Fix debt collection first, councils told
Reviewing the equitable share formula, which is used to allocate funding to the country’s municipalities and provinces, will be pointless as long as municipalities continue to struggle to collect debt owed to them, deputy finance minister David Masondo says.
The Covid-19 crisis coupled with the slow economic growth in recent years have led to many of SA’s municipalities struggling to collect revenue, a failure that threatens the provision of crucial services such as refuse removal and the supply of clean, running water.
Households owed municipalities close to R130bn as at the end of June, while national and provincial government spheres owed about R30bn, and businesses R18.1bn. This brings total debt owed to municipalities to nearly R180bn.

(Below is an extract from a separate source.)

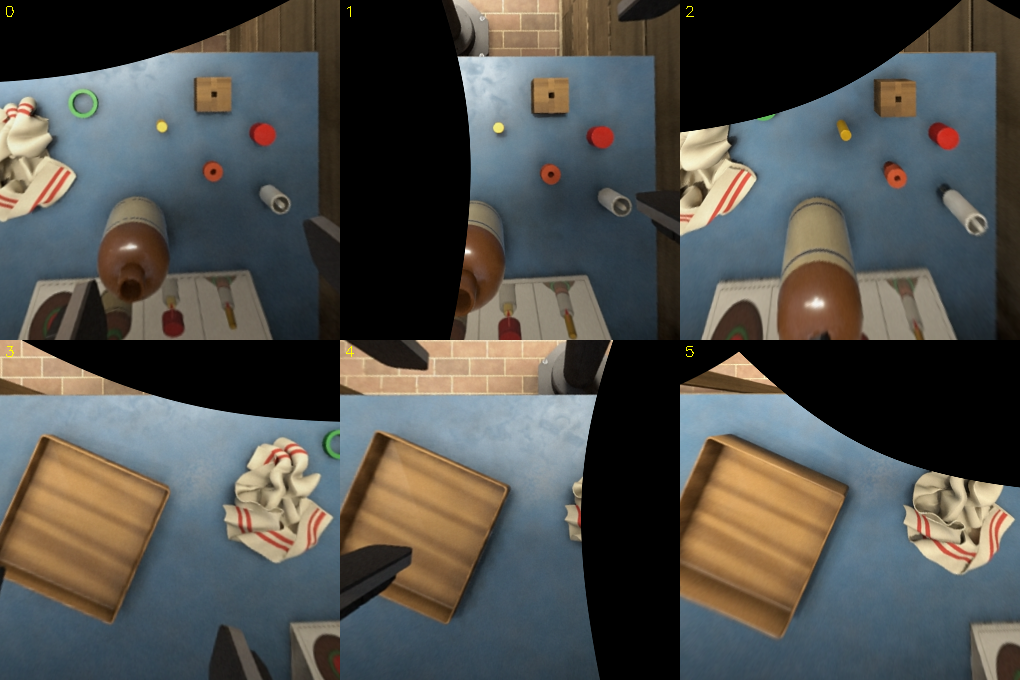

Responding to questions by MPs on Tuesday during the first day of the local government week conference, held virtually by the National Council of Provinces, Masondo said the focus should be on improving debt collection and not necessarily on allocating more money to municipalities.
The local government week’s discussions centre on improving service delivery, financial management, and governance of municipalities.
“The fundamental question is why the municipalities are not collecting and, secondly, how can we grow our economy? At the moment the cake is shrinking and we are faced with serious [economic] challenges. For more than 10 years our revenue has been declining but spending rising,” Masondo said.
The amount owed to municipalities is actually higher than the amount the government has transferred to them, he said.
“We transfer ... [almost] R130bn, so if we can work very hard to collect what is owed to the municipalities I think we can improve the financial situation of the municipalities. We can work on the formula but if we do not [collect debt] it will not assist municipalities to be financially sustainable,” Masondo said.
Technical teams from the SA Local Government Association (Salga), the department of cooperative governance & traditional affairs and the Treasury are discussing the review of the funding model.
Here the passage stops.